WASHINGTON, D.C. 20549


FORM 8-K


CURRENT REPORT PURSUANT
TO SECTION 13 or 15(d) OF THE
SECURITIES EXCHANGE ACT OF 1934

DATE OF REPORT (Date of earliest event reported): November 11, 2004

Delta Apparel, Inc.


(Exact name of registrant as specified in its charter)

Georgia


(State or Other Jurisdiction of Incorporation)
     
1-15583   58-2508794

 
 
 
(Commission File Number)   (IRS Employer Identification No.)
     
2750 Premiere Parkway, Suite 100, Duluth, Georgia   30097

 
 
 
(Address of principal executive offices)   (Zip Code)

(678) 775-6900


(Registrant’s Telephone Number Including Area Code)

Not Applicable


(Former name or former address, if changed since last report)

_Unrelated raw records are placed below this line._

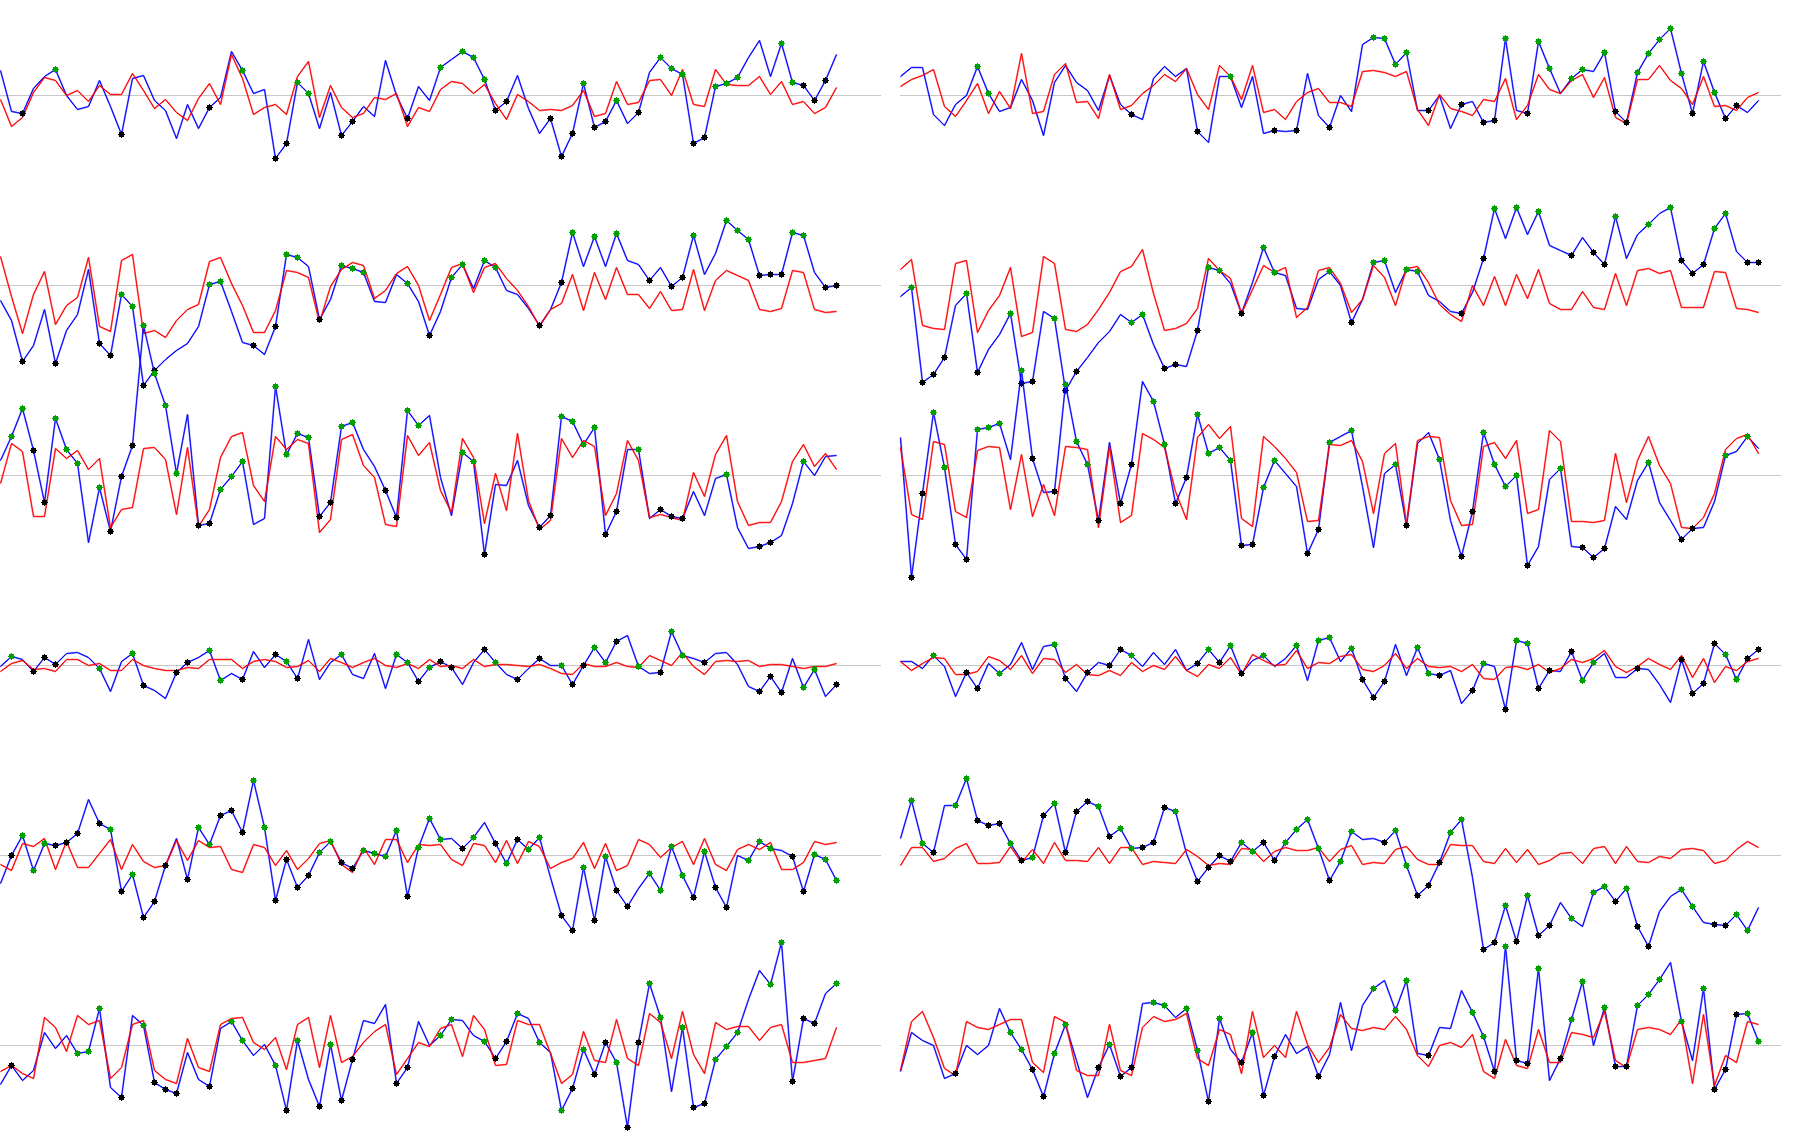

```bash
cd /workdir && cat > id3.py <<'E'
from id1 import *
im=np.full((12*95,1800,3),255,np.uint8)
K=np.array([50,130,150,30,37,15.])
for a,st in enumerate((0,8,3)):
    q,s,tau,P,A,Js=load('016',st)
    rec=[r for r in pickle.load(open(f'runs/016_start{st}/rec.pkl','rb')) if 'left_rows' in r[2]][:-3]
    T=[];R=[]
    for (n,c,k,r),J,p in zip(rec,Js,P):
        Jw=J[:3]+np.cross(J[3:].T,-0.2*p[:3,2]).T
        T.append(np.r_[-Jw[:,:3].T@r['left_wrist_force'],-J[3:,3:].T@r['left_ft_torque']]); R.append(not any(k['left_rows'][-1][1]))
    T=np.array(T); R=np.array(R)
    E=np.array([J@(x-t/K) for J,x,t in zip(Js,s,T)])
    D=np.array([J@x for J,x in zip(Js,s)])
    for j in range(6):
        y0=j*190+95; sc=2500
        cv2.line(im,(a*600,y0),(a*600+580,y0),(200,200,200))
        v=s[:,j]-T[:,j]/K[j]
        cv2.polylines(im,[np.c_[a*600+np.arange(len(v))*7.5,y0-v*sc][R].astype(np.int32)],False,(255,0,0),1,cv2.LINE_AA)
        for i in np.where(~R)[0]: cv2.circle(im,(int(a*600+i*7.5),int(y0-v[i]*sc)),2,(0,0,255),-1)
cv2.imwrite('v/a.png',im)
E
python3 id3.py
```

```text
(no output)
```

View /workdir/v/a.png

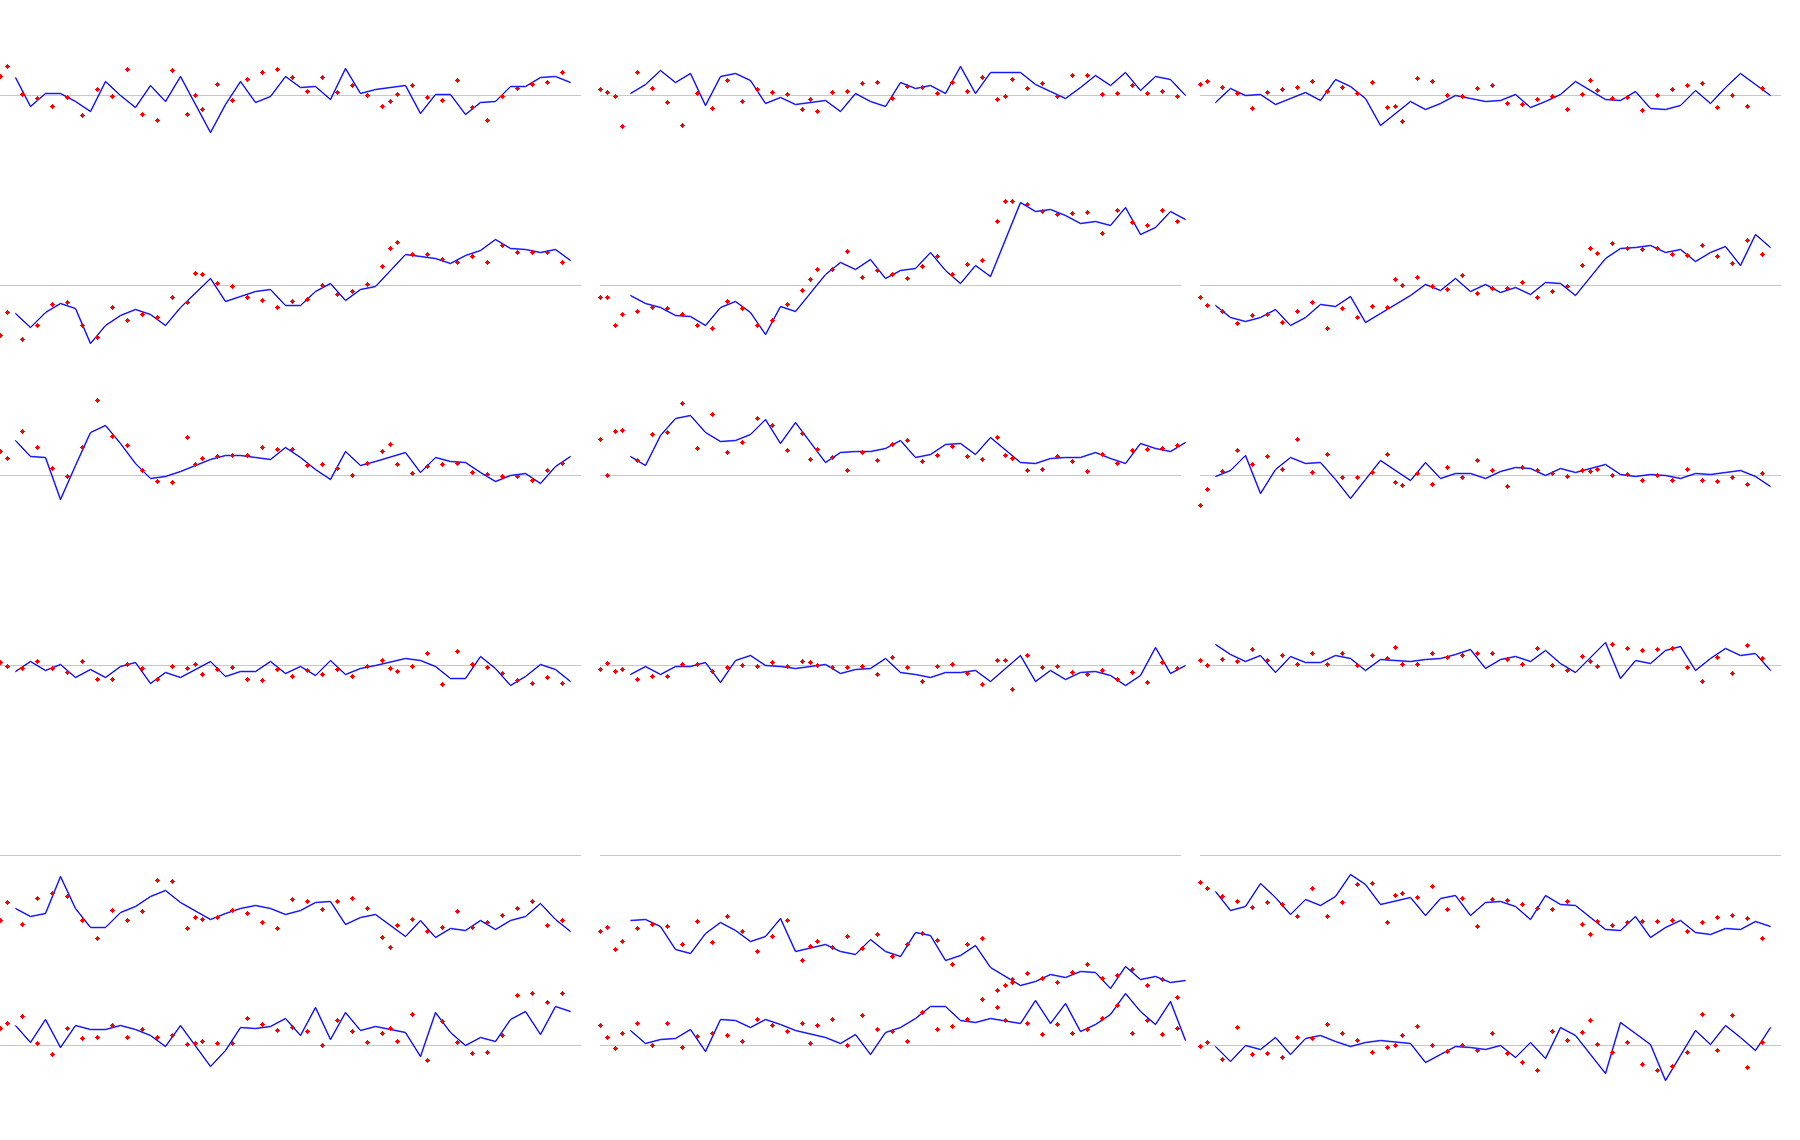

Check the appropriate box below if the Form 8-K filing is intended to simultaneously satisfy the filing obligation of the registrant under any of the following provisions (see General Instruction A.2. below)

     
o
  Written communications pursuant to Rule 425 under the Securities Act (17 CFR 230.425)
 
   
o
  Soliciting material pursuant to Rule 14a-12 under the Exchange Act (17 CFR 240.14a-12)
 
   
o
  Pre-commencement communications pursuant to Rule 14d-2(b) under the Exchange Act (17 CFR 240.14d-2(b))
 
   
o
  Pre-commencement communications pursuant to Rule 13e-4(c) under the Exchange Act (17 CFR 240.13e-4(c))

 


TABLE OF CONTENTS

Item 1.01 Entry into a Material Definitive Agreement
Item 9.01 Financial Statements and Exhibits
SIGNATURES
EX-2.2.1 FIRST AMENDMENT TO STOCK PURCHASE AGRMT


Table of Contents

Item 1.01 Entry into a Material Definitive Agreement

     On November 11, 2004, Delta Apparel, Inc. (“Delta”) entered into the First Amendment to Amended and Restated Stock Purchase Agreement and Agreement regarding Earnout Amounts for Bonus Year 2004 and Indemnification Claim (the “First Amendment”) with M. J. Soffe Co. (“Soffe”), and James F. Soffe, John D. Soffe, and Anthony M. Cimaglia (collectively, the “Shareholders”). Pursuant to the Amended and Restated Stock Purchase Agreement dated October 3, 2003 among Delta, MJS Acquisition Company, Soffe, and the Shareholders (the “Stock Purchase Agreement”), Delta (through a wholly-owned subsidiary of Delta) purchased all of the outstanding shares of capital stock of Soffe from the Shareholders. Each of the Shareholders is employed by Soffe. James F. Soffe is the Chief Executive Officer of Soffe, John D. Soffe is the Vice President Textile & Apparel of Soffe, and Anthony M. Cimaglia is the Vice President Operations of Soffe.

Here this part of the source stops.